Scenario 1: Request timeout

User clicks "Pay $100"
  |
  v
Request sent to payment service
  |
  v (30 seconds later, no response)
Request times out on client side
  |
  v
User clicks "Pay $100" again
  |
  v
Server processes both payments
  |
  v
User charged $200 for one thing

Your system needs to recognize that the second request is a retry of the first one.

Scenario 2: Response lost

User clicks "Pay $100"
  |
  v
Server receives request
Server processes payment ($100 charged)
Server sends response "Success"
  |
  v
Response is lost on the network
  |
  v
User never sees "Success," assumes it failed
User clicks "Pay $100" again
  |
  v
Server processes second payment
  |
  v
User charged $200 for one thing

The payment went through the first time, but the user never knew. Now they retry and it happens again.

Scenario 3: Duplicate delivery from message queue

Message queue delivers message: "Process order 12345"
Server processes order
Server ACKs the message
  |
  v
ACK is lost
Message queue doesn't know it was processed
  |
  v
Message queue redelivers: "Process order 12345"
Server processes order again
  |
  v
Order duplicated

These scenarios aren't rare. They happen constantly in production. Your payment processor might retry. Your message queue might redeliver. Your load balancer might route a retry to a different server that didn't process it the first time.

The only way to survive this is idempotency. Build systems that are safe to retry.

The Foundation: Idempotent Keys

An idempotent key (also called a request ID, correlation ID, or deduplication key) is a unique identifier that you send with your request.
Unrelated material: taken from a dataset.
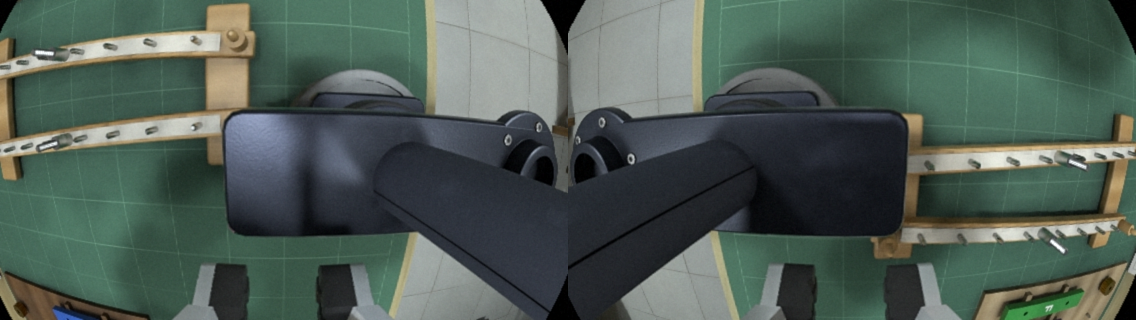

The server stores this key along with the result of the operation. If the same key arrives again, the server returns the cached result instead of processing it again.

Basic concept:

Request 1:
  POST /payments
  {
    "amount": 100,
    "account_id": 123,
    "idempotency_key": "user-click-12345-timestamp-1698765432"
  }

Server stores: idempotency_key -> {status: "success", payment_id: 999}

Request 2 (retry, same idempotency key):
  POST /payments
  {
    "amount": 100,
    "account_id": 123,
    "idempotency_key": "user-click-12345-timestamp-1698765432"
  }

Server sees the key exists
Server returns cached result: {status: "success", payment_id: 999}
No new payment created

The user makes the same request, but only pays once.

Where does the idempotency key come from?

The client generates it. Usually some combination of:

  • User ID or session ID
  • Action type
  • Timestamp
  • Random component
POST /payments HTTP/1.1
Host: api.example.com
Idempotency-Key: user-123-transfer-1698765432-abc123xyz
Content-Type: application/json

{
  "from_account": 456,
  "to_account": 789,
  "amount": 100
}

Or it can be in the request body. The key point: the client sends it, and the server respects it.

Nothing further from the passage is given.